Mac-Talla Strata 15 ans

46% alc./vol.
Issue d’une combinaison de Ex-Bourbon et Ex-Sherry Cask, provenant d’une distillerie non-dévoilée. Produit par l’une des plus anciennes familles de whisky d’Écosse – la famille Morrison – qui étaient les anciens propriétaires de Bowmore, Auchentoshan et Glen Garioch. Mac-Talla signifie « écho » en gaélique écossais et reflète le lien de la famille Morrison avec l’île d’Islay. Du latin stratum, Strata fait référence aux nombreuses formations rocheuses ignées visibles le long des rives accidentées d’Islay.

André 83%
Beau mélange de fruits tropicaux, d’ananas, citron, de céréales doucements séchées au feu de tourbe accompagné d’un bon accent terreux et d’une pincée de sel de mer, vanille.

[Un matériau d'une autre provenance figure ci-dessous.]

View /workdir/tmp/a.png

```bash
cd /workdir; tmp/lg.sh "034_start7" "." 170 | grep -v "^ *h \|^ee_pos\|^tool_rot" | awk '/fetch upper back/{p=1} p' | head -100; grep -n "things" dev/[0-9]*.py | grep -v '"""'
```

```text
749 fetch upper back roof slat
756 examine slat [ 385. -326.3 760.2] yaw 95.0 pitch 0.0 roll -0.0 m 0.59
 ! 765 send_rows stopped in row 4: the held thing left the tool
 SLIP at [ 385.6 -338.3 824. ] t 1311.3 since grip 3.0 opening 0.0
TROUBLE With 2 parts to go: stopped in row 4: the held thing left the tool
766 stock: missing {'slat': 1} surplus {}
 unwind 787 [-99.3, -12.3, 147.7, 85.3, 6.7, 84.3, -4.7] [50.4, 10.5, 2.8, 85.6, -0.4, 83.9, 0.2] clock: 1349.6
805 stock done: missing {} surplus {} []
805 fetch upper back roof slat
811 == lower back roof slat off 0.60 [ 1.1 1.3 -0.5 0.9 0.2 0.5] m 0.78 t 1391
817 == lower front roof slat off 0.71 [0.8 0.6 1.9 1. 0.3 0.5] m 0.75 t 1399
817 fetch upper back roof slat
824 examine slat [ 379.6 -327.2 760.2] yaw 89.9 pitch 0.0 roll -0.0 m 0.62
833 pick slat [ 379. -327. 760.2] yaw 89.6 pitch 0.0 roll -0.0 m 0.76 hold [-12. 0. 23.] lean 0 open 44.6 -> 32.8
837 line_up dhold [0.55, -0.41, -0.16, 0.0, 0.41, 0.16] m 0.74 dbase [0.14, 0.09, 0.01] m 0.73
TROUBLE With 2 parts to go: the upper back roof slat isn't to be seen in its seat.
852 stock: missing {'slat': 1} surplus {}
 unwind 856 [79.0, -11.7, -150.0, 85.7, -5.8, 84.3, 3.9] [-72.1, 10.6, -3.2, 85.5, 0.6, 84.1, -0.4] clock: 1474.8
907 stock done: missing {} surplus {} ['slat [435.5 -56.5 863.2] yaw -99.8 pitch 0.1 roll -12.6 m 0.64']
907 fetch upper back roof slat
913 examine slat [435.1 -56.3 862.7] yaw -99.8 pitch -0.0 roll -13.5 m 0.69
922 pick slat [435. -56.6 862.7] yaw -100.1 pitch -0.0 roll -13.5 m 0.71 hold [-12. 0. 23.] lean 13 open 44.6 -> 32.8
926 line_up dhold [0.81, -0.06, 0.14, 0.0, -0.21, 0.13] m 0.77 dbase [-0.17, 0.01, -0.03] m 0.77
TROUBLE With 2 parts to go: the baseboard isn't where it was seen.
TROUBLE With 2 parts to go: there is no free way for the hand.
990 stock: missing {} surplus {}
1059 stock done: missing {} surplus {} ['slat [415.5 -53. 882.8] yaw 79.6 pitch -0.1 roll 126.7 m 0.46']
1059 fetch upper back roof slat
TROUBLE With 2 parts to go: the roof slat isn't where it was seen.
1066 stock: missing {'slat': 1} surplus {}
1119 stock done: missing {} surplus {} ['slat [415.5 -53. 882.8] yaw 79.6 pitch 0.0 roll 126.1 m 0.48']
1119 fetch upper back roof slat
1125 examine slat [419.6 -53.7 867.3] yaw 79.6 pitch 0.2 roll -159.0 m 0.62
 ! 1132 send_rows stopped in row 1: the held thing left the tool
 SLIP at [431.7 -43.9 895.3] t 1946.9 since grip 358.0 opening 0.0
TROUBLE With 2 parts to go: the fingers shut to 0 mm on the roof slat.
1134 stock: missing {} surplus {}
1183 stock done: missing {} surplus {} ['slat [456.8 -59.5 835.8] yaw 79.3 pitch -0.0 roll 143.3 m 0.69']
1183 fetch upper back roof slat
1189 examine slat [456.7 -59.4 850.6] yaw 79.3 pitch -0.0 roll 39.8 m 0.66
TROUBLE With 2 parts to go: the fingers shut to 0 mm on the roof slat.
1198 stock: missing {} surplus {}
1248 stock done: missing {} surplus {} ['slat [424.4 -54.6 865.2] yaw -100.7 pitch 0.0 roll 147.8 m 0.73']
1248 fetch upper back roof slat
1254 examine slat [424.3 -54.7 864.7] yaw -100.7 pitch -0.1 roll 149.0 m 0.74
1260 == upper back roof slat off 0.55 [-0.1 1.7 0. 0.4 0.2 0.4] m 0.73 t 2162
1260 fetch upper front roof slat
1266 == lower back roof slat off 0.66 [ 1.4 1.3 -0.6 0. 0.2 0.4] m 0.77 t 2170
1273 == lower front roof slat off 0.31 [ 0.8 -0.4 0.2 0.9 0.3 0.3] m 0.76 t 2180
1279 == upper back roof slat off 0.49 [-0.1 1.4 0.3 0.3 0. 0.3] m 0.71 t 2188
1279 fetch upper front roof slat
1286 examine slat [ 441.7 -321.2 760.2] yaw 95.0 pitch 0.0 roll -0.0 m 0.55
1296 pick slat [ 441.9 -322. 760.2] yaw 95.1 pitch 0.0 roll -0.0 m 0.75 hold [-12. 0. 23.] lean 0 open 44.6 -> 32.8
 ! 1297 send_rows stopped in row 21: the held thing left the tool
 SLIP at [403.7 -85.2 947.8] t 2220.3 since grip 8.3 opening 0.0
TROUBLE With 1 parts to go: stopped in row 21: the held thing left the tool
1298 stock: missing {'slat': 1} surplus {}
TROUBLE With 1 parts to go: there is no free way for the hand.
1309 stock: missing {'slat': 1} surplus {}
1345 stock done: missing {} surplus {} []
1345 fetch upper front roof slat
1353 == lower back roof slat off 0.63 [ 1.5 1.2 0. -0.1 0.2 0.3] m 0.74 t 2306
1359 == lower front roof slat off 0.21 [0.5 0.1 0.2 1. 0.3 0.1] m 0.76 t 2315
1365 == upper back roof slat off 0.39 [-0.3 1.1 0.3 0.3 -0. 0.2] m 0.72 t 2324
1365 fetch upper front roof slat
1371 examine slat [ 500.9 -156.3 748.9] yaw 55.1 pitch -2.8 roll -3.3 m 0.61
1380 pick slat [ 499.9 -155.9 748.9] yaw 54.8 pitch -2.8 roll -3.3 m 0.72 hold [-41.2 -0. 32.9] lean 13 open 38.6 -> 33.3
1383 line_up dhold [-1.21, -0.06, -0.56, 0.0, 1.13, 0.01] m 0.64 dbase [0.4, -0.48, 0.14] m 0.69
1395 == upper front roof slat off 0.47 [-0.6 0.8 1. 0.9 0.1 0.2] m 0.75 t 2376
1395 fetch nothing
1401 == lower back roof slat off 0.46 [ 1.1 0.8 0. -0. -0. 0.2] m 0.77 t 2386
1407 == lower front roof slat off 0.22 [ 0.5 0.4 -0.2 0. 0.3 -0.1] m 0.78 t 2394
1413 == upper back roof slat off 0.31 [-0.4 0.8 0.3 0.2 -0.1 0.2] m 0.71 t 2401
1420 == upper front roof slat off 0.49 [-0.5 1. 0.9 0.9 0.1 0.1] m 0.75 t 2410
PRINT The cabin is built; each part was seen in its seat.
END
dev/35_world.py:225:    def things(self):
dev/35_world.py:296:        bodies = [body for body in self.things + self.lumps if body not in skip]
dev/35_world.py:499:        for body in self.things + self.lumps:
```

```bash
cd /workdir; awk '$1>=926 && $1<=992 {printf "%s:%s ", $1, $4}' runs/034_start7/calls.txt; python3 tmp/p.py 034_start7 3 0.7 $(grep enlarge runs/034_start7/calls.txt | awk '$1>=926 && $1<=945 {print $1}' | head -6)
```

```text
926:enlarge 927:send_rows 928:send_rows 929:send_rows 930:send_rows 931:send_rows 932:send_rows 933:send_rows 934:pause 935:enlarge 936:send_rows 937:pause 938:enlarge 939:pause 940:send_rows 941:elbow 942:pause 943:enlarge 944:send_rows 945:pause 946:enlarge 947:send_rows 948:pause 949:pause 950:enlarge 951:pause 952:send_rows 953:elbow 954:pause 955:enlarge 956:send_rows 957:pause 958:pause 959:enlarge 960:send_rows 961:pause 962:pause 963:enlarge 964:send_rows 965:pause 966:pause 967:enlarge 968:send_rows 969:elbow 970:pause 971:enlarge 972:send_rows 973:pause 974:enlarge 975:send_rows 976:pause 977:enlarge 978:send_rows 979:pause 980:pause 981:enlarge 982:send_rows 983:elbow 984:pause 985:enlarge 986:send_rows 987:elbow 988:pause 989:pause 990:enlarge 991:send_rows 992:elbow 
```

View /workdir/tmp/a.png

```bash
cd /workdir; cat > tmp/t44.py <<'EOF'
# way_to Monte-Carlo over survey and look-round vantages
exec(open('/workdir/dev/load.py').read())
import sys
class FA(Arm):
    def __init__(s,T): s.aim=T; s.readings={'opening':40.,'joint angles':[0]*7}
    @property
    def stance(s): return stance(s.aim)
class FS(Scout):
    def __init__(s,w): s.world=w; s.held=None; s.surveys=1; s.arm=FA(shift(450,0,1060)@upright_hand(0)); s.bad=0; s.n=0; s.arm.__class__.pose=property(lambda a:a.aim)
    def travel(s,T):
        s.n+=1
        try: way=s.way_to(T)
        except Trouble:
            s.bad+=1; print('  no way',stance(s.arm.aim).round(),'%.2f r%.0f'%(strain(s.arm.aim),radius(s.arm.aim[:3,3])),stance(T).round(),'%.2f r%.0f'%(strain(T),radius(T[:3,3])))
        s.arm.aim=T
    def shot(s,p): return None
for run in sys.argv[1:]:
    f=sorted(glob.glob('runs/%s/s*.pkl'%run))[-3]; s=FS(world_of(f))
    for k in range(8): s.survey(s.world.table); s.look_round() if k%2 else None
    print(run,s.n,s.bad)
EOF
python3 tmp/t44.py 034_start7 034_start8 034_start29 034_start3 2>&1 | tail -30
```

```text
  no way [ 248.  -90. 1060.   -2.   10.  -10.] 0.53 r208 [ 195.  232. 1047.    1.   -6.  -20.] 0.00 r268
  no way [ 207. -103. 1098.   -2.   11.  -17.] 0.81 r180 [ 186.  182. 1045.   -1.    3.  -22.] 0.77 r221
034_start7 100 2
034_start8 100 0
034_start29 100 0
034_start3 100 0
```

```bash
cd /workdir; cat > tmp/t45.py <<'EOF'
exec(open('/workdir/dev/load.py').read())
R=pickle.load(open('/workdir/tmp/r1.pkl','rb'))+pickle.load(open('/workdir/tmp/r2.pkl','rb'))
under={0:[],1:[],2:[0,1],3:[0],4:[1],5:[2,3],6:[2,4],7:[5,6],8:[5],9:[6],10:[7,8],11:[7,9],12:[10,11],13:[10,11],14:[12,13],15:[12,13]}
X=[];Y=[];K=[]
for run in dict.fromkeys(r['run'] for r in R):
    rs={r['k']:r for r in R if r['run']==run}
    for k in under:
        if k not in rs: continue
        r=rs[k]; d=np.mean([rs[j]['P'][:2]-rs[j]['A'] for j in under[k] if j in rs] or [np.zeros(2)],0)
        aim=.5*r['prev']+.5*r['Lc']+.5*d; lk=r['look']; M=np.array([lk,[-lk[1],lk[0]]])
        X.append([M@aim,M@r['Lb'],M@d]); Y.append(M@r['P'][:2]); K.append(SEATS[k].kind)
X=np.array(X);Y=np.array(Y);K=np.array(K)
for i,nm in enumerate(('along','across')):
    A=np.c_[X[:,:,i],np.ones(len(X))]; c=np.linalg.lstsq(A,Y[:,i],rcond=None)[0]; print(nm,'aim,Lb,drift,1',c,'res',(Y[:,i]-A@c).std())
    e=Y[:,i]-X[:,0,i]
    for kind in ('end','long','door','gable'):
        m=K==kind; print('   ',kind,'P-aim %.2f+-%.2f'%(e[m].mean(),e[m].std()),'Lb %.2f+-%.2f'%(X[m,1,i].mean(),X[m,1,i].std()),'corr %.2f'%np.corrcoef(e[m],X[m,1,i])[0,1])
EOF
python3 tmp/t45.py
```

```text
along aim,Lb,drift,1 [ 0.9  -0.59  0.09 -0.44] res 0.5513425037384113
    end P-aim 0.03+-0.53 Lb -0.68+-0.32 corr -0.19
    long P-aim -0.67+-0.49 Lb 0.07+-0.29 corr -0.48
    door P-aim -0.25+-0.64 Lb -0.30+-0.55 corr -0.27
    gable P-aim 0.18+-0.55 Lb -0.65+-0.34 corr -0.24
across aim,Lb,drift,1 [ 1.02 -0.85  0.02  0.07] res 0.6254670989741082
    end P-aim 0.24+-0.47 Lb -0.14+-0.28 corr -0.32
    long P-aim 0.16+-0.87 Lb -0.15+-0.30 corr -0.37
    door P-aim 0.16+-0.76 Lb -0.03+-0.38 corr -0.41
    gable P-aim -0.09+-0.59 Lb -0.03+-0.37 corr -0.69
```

Si utilisation de sherry cask il y a, son influence est minime. On vogue beaucoup sur la palette aromatique du Bourbon cask et non du Sherry cask. La bouche est cendreuse et terreuse, bien maritime, salée parfois, sur les fruits tropicaux et les enbruns et le sel de mer. Finale minérale et fumée, terreuse et cendreuse, relativement longue. Bien qu’intéressant, le whisky manque de structure et de profondeur.

Patrick 91%
Wow, ça faisait longtemps que je n’avais pas eu autant de plaisir avec un whisky qui n’est pas une licorne. Nez : Une discrète fumée de tourbe avec une pointe de sel. Bouche : Du sel, du bois brûlé et de la fumée de tourbe porte par une belle texture huileuse. Finale : D’une belle longueur, salée et fumée.

Martin 88%
Nez: Une légère tourbe maritime enveloppe cet assemblage d’ananas, de sel, de vanille et de cacao. Bouche: Miel et citron, vent du large et xérès. Très épicé, mais la tourbe garde bien toutes ces pointes agressives sous contrôle. Finale: Tourbe, chêne, fruits et sel. On garde longtemps en bouche cet amalgame, tout en douceur. Équilibre: Je ne sais trop quoi en penser. La tourbe est délicate et c’est elle qui adoucit le reste des saveurs qui elles-mêmes devaient être douces au départ. Je ne peux que saluer cette complexité qui nous égare un peu.

Smokehead High Voltage

58% alc./vol.

Patrick 89%
Un Smokehead qui réponds définitivement aux attentes, avec de la grosse fumée de tourbe délicieuse et intense comme je l’aime. Nez: Une belle fumée de tourbe intense et huileuse, avec une bonne dose de bois brûlé Bouche: De la fumée de tourbe aussi intense qu’on peut la souhaiter, avec de l’huile, des épices, du piment et du poivre. Le tout porté par une belle texture huileuse. Finale: D’une belle longueur, fumée et cendreuse.